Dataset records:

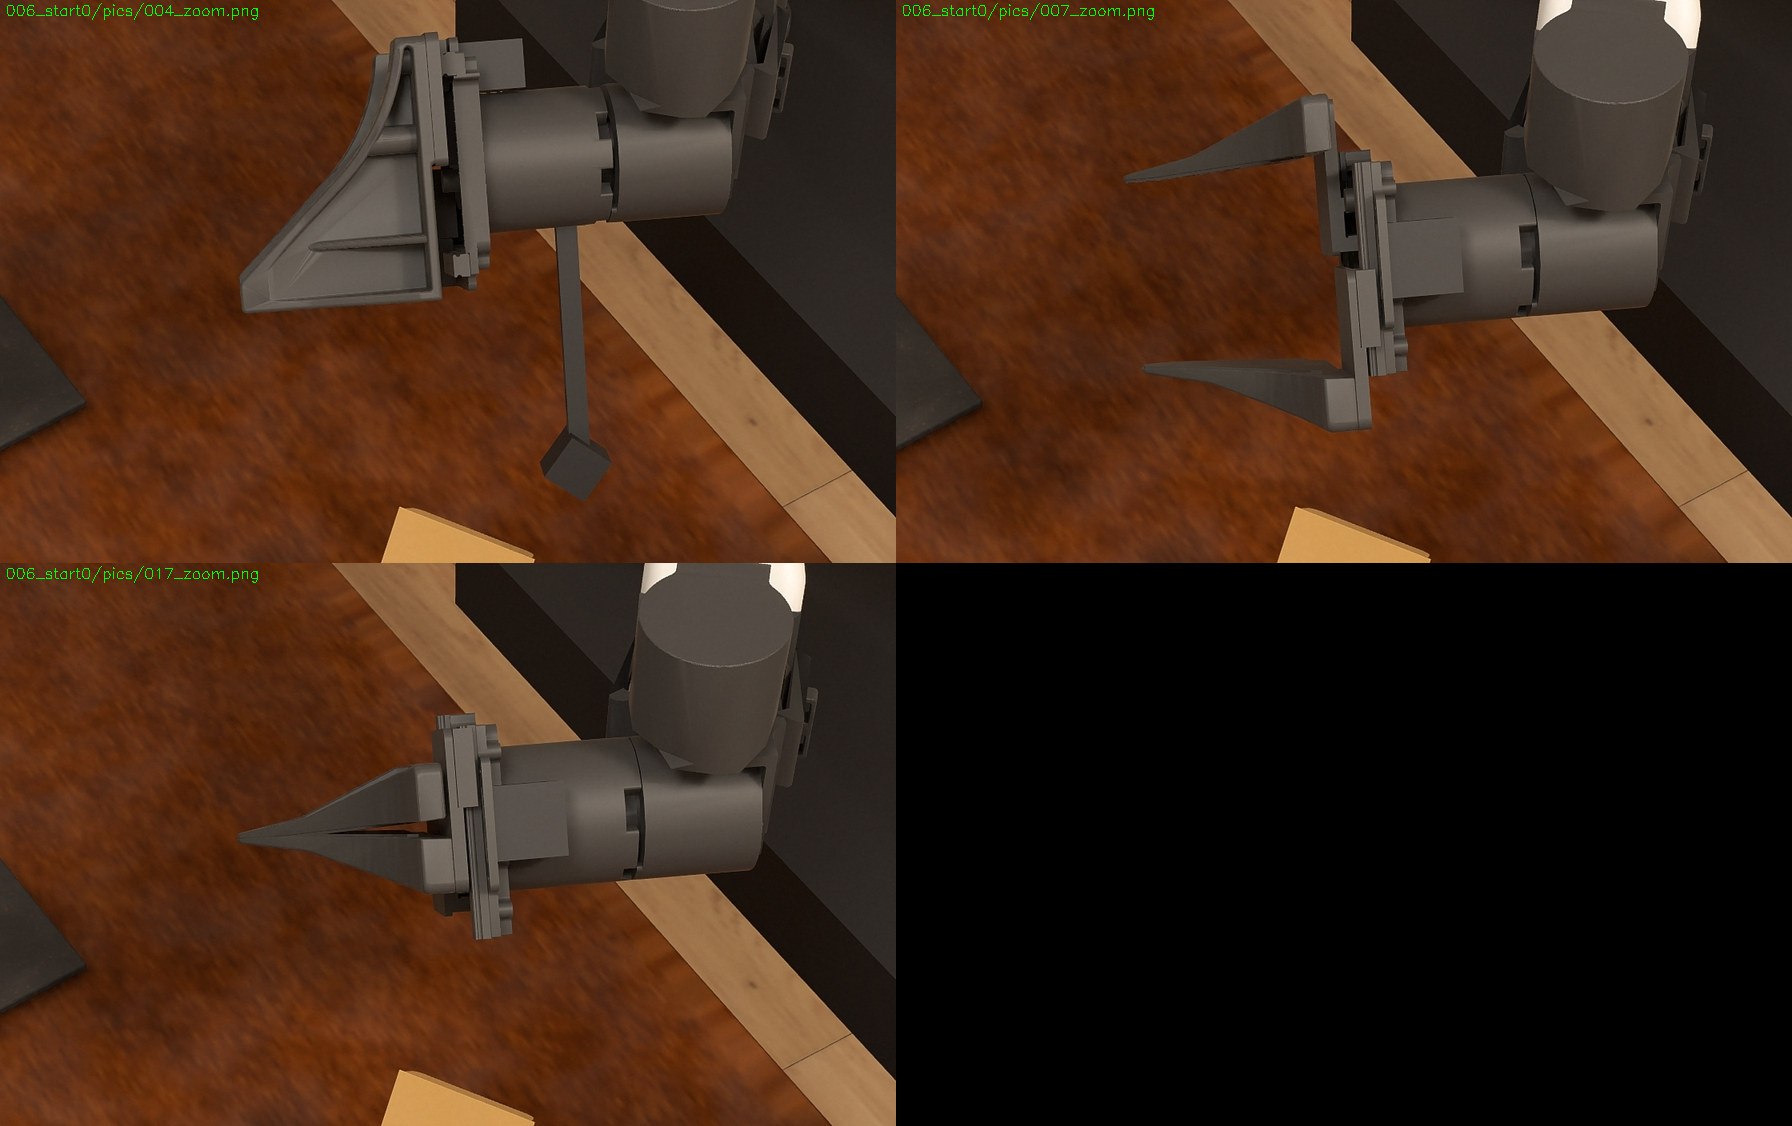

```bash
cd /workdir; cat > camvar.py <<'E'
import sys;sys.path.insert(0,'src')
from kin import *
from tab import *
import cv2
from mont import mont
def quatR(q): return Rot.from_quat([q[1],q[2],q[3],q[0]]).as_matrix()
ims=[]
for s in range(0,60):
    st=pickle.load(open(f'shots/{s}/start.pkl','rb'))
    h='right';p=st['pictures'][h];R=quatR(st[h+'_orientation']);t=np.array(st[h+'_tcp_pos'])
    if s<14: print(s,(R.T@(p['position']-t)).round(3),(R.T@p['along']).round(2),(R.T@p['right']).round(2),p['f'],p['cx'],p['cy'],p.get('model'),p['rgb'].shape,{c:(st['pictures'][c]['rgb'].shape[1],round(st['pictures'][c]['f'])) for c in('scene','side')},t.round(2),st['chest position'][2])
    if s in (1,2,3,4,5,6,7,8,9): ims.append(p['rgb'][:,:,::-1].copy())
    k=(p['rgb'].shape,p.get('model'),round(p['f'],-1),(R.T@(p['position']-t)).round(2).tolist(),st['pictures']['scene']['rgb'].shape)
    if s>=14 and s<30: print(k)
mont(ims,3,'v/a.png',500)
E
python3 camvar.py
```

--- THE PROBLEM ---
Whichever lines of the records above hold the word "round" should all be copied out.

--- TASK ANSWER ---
    if s<14: print(s,(R.T@(p['position']-t)).round(3),(R.T@p['along']).round(2),(R.T@p['right']).round(2),p['f'],p['cx'],p['cy'],p.get('model'),p['rgb'].shape,{c:(st['pictures'][c]['rgb'].shape[1],round(st['pictures'][c]['f'])) for c in('scene','side')},t.round(2),st['chest position'][2])
    k=(p['rgb'].shape,p.get('model'),round(p['f'],-1),(R.T@(p['position']-t)).round(2).tolist(),st['pictures']['scene']['rgb'].shape)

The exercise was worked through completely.